A ruptura surge quando o ser humano pretende apropriar-se do fundamento último do bem e do mal. O pecado original não consiste na aquisição de um conhecimento intelectual, mas na pretensão de autonomia absoluta. O homem deixa de receber o ser como dom e procura tornar-se medida de si próprio. A consequência é imediata: a vergonha substitui a transparência, a acusação substitui a comunhão, o medo substitui a confiança.

A partir desse momento, Génesis 1–11 descreve uma progressiva expansão do mal na história. O homicídio de Abel por Caim revela que a ruptura com Deus gera inevitavelmente ruptura com o próximo. A violência alastra. A narrativa do dilúvio mostra uma humanidade incapaz de viver segundo a sua vocação original. Depois, a construção da torre de Babel manifesta a forma coletiva do mesmo pecado: a humanidade pretende elevar-se por si mesma até ao céu, construindo uma unidade fundada no orgulho e não na comunhão.

É significativo que o percurso narrativo vá do jardim para a cidade. A primeira cidade mencionada na Bíblia é fundada por Caim, o fratricida. A cidade dos homens nasce marcada pela ambiguidade: é lugar de cultura, técnica e civilização, mas também espaço de poder, violência e autossuficiência. O problema não está na cidade em si, mas no coração humano que a constrói. Quando a cidade é edificada sem Deus, transforma-se em Babel; quando é construída segundo a justiça, torna-se antecipação da Jerusalém celeste.

Neste sentido, os capítulos iniciais do Génesis podem ser lidos como a história da passagem da inocência à responsabilidade. Não descrevem apenas o passado remoto da humanidade; descrevem cada ser humano. O jardim e Babel não são apenas acontecimentos antigos: são possibilidades permanentes da existência. Em cada geração renasce a tentação de substituir Deus pelo poder, a verdade pela aparência e a comunhão pela dominação.

Todavia, a mensagem destes capítulos não é pessimista. O Génesis não termina com Babel. Pelo contrário, Babel prepara o chamamento de Abraão, que surge imediatamente a seguir, no capítulo 12. A dispersão provocada pelo pecado abre caminho a uma nova história de salvação. Deus não abandona a humanidade. A sua resposta ao pecado não é a destruição, mas a promessa.

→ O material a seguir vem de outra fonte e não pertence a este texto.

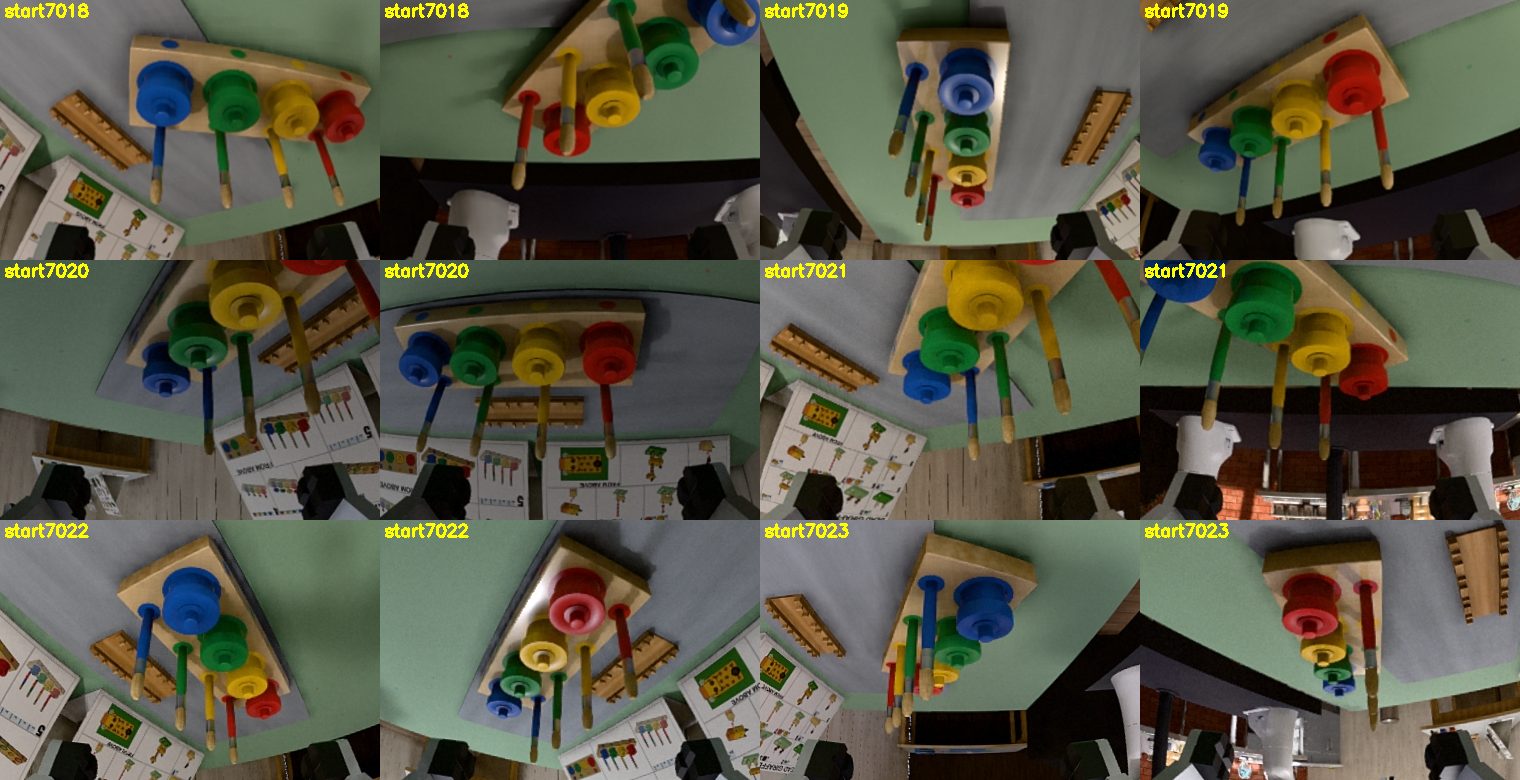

Vista à luz do conjunto da revelação bíblica, esta trajetória conduz do jardim terrestre do Éden ao jardim celeste do Apocalipse. A Bíblia começa com uma árvore da vida e termina com a mesma árvore florescendo na Jerusalém celeste. Começa com a perda da comunhão e termina com a sua restauração. Começa com a cidade construída pelos homens para alcançar o céu e termina com a cidade que desce do céu como dom de Deus.

O sentido profundo de Génesis 1–11 reside precisamente nesta tensão entre origem e destino. A criação revela quem somos; o pecado revela o que fazemos da nossa liberdade; a promessa revela aquilo a que somos chamados. O ser humano não é definido pela queda, mas pela vocação. Entre o jardim perdido e o jardim reencontrado desenrola-se toda a aventura da história humana: a lenta aprendizagem de que a plenitude do ser não se conquista pela força nem pela soberba, mas se recebe como dom na comunhão com Deus.

Assim, a grande lição teológica destes capítulos é simples e decisiva: o mal não vem de Deus nem pertence à estrutura da criação. O mundo foi criado bom. A ferida encontra-se na liberdade humana. Mas também é na liberdade humana, aberta à graça, que pode começar o caminho de regresso da cidade dos homens à Cidade de Deus, do jardim perdido ao jardim finalmente reencontrado.